一通ごとの目的を先に決めれば作りやすくなります。お礼と受け取り案内、次の実践、相談窓口という3つへ分け、各メッセージで伝えることを一つに絞ってください。長い説明は記事や動画へ移せます。
配信する間隔はどのくらいがいいですか?
内容を実践するのに必要な時間で考えます。無料動画を見た直後に記事へ進めるなら短い間隔でもよいですが、ワークに時間がかかる場合は余裕を持たせます。日数だけで決めず、読者が次へ進める状態かを基準にしてください。

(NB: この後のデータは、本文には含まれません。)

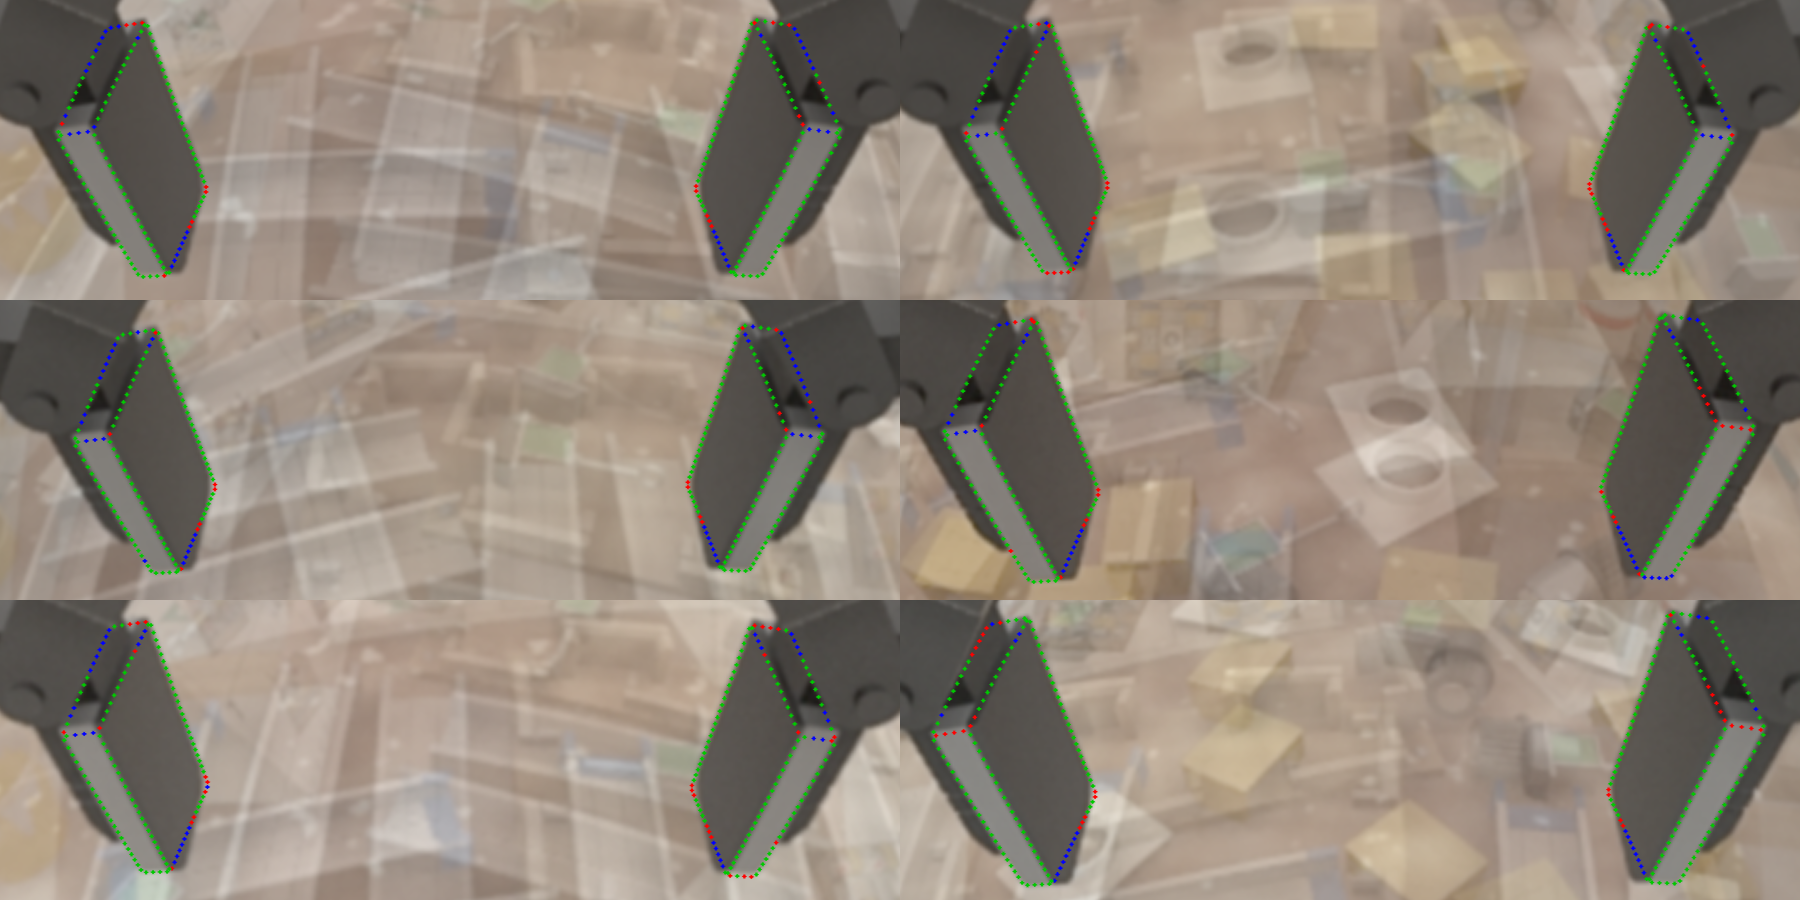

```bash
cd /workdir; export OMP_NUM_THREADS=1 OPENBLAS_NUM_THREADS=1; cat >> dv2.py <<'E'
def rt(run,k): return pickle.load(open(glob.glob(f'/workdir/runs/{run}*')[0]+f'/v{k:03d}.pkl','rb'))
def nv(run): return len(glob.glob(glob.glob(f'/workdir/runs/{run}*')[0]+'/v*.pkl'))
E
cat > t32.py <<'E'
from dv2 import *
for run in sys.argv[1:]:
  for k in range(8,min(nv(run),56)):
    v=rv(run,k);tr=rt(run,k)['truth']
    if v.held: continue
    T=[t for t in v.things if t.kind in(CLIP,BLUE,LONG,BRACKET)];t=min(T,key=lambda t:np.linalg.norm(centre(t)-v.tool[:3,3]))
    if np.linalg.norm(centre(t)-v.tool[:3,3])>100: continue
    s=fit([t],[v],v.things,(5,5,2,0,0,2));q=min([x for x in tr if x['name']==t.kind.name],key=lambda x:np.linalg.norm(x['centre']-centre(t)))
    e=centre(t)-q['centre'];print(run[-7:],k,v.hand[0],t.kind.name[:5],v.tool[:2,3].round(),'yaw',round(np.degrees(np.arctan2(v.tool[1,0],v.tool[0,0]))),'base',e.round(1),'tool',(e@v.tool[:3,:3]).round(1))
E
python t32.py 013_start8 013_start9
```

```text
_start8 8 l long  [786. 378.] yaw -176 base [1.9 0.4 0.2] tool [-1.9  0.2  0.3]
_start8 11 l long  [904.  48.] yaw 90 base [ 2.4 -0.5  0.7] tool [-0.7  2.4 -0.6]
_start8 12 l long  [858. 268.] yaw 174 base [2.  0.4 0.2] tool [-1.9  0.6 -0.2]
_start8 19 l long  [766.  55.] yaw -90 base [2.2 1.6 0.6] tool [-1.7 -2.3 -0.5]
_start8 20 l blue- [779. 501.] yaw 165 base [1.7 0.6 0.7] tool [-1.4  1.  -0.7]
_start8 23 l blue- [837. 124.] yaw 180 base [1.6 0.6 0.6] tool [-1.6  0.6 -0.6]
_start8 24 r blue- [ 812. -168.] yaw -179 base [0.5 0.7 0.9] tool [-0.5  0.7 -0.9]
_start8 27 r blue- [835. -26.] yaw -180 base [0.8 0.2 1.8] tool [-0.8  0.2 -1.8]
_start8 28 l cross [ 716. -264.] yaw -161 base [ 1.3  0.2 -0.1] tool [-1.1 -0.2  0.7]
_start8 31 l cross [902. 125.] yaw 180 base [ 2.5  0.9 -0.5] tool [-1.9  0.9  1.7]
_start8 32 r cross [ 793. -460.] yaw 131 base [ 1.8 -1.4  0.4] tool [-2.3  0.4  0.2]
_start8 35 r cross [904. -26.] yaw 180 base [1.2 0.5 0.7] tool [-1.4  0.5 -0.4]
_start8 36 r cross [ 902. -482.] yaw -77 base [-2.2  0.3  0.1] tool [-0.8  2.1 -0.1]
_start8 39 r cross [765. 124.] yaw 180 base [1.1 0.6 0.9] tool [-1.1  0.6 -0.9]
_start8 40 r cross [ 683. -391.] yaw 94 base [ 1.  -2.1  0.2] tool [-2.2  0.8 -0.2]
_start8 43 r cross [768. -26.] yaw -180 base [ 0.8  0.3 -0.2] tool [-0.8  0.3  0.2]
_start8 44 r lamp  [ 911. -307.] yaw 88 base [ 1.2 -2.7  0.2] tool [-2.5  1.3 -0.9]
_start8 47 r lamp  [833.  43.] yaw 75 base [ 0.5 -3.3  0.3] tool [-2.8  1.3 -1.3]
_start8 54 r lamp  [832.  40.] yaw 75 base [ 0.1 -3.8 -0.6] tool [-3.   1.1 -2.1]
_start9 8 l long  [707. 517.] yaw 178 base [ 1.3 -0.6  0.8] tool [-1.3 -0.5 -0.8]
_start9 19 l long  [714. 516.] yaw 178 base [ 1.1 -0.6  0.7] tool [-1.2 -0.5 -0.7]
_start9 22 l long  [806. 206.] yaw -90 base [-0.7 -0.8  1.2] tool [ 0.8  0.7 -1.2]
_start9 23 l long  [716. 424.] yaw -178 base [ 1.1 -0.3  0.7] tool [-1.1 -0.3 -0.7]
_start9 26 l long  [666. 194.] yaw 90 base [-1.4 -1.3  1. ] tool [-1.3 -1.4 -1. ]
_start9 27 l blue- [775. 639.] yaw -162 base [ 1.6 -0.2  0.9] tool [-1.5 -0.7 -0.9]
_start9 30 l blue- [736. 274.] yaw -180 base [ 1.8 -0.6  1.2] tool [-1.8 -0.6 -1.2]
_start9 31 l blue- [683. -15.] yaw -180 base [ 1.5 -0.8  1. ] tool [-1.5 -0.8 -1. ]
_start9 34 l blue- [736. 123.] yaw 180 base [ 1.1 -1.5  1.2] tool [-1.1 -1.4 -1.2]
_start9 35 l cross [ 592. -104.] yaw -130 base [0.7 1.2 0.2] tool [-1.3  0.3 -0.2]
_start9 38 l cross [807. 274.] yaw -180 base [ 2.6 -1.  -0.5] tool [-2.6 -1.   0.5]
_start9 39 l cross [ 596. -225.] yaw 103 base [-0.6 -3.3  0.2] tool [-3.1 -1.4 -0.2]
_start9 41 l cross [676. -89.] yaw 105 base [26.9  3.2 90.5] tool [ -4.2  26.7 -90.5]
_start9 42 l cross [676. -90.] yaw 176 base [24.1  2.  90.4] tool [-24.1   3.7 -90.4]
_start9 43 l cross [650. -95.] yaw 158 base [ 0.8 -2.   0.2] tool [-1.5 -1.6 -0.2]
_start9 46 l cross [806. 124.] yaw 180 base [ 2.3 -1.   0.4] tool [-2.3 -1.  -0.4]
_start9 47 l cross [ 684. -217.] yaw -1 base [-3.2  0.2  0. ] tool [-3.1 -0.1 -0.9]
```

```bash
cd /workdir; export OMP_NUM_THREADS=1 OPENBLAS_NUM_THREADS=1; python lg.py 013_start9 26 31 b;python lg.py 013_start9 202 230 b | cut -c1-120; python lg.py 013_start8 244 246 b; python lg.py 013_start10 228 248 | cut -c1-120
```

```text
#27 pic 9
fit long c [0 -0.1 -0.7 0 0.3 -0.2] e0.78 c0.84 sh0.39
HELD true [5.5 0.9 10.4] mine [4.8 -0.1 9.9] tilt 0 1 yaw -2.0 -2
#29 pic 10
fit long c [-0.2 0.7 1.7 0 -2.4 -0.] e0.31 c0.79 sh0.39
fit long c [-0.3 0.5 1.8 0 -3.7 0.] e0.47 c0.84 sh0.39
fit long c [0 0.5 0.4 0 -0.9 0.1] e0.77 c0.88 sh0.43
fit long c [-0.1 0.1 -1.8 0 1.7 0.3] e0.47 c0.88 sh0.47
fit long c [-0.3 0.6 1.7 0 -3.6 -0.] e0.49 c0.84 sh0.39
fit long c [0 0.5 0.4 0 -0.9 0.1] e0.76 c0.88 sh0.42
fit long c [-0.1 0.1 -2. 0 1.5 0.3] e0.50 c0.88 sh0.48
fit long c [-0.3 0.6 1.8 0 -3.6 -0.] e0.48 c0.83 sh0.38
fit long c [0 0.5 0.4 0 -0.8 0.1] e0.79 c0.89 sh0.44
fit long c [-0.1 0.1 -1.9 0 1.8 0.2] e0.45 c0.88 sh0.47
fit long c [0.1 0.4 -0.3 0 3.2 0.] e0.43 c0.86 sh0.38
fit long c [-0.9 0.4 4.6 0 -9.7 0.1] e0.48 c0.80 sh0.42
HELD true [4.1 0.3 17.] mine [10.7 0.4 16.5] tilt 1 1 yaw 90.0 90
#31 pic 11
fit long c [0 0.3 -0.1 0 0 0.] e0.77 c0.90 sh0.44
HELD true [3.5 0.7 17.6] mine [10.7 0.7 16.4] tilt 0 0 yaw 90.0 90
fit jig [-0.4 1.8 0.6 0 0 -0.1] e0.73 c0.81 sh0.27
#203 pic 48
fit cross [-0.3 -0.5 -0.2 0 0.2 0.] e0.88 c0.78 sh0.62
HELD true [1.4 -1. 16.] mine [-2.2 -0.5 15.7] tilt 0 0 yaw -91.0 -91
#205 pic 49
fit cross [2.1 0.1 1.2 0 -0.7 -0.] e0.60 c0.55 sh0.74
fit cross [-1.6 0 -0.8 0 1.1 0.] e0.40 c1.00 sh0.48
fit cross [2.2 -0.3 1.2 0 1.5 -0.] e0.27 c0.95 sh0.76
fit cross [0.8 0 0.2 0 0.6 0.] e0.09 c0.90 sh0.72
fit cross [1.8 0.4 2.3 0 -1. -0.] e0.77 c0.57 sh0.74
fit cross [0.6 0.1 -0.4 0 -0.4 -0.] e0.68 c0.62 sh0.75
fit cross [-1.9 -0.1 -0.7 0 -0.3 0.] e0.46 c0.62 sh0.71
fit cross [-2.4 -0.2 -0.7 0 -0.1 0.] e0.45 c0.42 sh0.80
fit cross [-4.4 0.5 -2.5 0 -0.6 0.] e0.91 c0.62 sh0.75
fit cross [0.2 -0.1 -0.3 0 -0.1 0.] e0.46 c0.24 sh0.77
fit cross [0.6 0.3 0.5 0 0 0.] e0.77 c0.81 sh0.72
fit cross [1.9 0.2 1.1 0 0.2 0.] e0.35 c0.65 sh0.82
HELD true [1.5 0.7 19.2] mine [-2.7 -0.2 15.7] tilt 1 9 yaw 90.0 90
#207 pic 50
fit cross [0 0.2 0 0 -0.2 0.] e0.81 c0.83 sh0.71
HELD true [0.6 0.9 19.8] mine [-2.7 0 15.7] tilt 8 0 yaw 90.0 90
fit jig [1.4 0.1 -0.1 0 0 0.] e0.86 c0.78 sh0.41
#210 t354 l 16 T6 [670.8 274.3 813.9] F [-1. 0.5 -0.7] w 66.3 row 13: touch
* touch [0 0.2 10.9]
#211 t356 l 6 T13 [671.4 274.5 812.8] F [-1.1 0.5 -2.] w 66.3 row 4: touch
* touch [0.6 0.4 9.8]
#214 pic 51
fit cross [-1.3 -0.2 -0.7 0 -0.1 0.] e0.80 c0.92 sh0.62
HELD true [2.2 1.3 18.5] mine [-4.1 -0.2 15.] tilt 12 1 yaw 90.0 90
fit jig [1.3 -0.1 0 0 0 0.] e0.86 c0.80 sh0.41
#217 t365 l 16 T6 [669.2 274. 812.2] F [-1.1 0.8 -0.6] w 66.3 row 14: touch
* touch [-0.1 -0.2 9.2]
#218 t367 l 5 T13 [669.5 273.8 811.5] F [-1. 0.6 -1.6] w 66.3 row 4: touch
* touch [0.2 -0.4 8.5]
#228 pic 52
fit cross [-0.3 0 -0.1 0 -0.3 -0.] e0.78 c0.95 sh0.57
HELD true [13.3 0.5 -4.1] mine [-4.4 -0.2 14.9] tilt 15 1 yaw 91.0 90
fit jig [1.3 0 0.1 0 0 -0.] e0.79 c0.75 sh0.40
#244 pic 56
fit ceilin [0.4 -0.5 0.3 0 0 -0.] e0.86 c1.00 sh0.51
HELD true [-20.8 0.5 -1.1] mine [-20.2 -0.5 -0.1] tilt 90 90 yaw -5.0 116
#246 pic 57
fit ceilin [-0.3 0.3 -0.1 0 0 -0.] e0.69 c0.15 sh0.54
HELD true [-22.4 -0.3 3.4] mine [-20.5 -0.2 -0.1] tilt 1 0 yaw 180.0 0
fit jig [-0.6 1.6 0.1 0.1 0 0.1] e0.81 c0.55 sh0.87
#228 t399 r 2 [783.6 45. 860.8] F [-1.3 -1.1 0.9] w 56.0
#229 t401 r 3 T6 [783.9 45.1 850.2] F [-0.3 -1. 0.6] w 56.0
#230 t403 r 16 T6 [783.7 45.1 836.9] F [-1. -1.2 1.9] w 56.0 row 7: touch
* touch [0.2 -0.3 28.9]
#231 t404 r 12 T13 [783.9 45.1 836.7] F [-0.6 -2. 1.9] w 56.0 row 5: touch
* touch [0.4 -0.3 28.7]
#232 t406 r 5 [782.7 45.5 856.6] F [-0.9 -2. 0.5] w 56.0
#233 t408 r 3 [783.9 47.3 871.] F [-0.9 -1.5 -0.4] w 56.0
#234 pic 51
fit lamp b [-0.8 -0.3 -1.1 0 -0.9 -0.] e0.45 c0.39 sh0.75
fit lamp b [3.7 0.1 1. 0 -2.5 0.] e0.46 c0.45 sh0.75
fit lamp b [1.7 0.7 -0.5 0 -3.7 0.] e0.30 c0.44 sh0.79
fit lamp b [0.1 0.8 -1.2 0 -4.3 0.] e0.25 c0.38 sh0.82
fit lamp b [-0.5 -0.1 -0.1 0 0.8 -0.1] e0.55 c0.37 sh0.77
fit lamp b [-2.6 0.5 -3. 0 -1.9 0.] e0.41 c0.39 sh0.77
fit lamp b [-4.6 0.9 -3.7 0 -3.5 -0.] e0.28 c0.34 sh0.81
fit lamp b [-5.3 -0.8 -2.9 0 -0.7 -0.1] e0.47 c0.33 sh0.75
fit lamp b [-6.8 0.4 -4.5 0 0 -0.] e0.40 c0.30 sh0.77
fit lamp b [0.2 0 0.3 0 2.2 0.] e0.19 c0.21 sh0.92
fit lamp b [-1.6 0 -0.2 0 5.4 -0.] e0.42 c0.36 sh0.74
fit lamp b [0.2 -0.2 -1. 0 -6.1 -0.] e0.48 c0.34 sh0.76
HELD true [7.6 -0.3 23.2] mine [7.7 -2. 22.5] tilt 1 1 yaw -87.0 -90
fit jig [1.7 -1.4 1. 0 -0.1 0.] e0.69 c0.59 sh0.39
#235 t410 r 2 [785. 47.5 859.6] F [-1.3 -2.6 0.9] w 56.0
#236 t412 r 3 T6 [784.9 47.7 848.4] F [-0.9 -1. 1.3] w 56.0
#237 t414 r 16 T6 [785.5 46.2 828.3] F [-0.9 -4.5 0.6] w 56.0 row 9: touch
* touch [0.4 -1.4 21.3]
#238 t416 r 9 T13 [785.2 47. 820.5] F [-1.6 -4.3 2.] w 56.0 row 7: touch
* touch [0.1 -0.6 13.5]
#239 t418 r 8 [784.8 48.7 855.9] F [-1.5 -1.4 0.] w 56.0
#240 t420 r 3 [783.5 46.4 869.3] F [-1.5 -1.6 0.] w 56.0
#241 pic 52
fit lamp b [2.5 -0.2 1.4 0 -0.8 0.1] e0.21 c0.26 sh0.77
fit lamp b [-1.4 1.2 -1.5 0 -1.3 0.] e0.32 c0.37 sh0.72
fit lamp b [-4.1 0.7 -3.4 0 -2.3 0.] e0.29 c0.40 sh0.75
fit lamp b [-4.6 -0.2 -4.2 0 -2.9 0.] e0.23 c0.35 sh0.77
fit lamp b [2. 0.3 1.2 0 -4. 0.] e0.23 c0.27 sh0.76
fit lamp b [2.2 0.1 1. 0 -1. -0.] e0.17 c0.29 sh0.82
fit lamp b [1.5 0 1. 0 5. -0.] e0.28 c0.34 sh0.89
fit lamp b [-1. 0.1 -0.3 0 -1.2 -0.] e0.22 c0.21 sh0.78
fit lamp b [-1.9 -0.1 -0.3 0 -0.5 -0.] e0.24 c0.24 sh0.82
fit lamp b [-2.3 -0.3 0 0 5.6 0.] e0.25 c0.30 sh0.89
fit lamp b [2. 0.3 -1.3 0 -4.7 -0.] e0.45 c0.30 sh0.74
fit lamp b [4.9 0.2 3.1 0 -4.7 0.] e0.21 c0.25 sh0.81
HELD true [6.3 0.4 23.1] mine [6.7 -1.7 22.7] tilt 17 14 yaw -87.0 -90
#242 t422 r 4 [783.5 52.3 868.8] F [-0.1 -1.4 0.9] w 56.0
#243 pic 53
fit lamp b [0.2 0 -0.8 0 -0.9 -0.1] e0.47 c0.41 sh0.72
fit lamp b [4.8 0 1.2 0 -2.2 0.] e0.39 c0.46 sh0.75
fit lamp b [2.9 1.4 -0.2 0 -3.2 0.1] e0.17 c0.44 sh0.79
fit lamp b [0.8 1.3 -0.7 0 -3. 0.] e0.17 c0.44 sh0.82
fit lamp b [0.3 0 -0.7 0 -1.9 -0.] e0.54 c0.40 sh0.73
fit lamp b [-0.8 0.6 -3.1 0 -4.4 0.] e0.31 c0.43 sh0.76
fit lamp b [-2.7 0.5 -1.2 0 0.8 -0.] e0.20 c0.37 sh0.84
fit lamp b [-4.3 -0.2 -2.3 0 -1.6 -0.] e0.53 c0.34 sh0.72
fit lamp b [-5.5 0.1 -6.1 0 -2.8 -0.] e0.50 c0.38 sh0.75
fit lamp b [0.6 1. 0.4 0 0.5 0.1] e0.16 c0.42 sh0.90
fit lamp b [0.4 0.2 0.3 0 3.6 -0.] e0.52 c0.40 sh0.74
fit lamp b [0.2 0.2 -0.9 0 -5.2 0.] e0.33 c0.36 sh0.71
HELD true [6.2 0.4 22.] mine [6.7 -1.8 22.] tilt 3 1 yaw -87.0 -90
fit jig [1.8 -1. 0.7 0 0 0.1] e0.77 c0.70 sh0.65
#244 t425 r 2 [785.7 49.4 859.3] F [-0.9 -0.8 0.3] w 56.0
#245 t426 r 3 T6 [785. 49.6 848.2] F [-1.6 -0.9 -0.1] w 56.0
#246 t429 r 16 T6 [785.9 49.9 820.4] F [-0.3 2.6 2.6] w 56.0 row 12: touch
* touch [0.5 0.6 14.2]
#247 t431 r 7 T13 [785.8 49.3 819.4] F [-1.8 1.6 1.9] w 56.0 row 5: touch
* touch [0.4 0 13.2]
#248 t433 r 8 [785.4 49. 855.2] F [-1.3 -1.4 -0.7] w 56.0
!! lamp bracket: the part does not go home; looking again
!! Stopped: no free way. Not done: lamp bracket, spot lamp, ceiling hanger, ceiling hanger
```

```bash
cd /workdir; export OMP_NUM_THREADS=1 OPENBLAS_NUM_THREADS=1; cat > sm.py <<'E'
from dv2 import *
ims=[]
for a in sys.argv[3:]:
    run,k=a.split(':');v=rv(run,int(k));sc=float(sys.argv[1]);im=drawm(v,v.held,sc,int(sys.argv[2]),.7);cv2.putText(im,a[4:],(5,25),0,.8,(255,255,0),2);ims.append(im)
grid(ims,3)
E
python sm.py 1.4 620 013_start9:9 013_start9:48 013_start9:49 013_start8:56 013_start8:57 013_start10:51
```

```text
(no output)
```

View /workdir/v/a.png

LINE配信の反応が悪いときは何を直せばいいですか?
まず、登録特典と配信内容がつながっているか、一通の目的が一つか、リンク先を見る理由が伝わっているかを確認します。相談で届く質問や、読者が止まる場所をもとに、文章と順番を一つずつ変更してください。
LINEだけで商品販売まで完結できますか?
商品によっては可能ですが、詳しい説明をすべてLINEへ入れると長くなります。ブログ、動画、販売ページなどへ役割を分け、LINEは次に見る場所や相談窓口を案内する使い方が読みやすくなります。
まとめ|LINEステップ配信は、次の行動を迷わせないために作る
LINEステップ配信は、登録者へ商品を自動で売り込むための仕組みではありません。
無料コンテンツを受け取る。次の記事やワークを実践する。必要な場合は相談する。
この流れを迷わず進めるための短い案内を、決めた順番で届ける仕組みです。
- LINEは長い教育より、短い案内や相談に向いている
- 無料コンテンツと次の行動を一つの悩みでつなげる
- 最初は3通から作り、一通の目的を一つに絞る
- 長い説明は動画、記事、メールへ任せる
- 配信後の質問や反応を見て改善する
最初から長いシナリオを作る必要はありません。
まずは、登録直後の案内、実践記事への案内、相談窓口の案内という3通を下書きします。
そのうえで、自分のスマホから読み、次の行動が一つに絞られているか確認してください。
LINEステップ配信で大切なのは、配信数を増やすことではなく、読者が今どこにいて、次に何をすればいいか分かる状態を作ることです。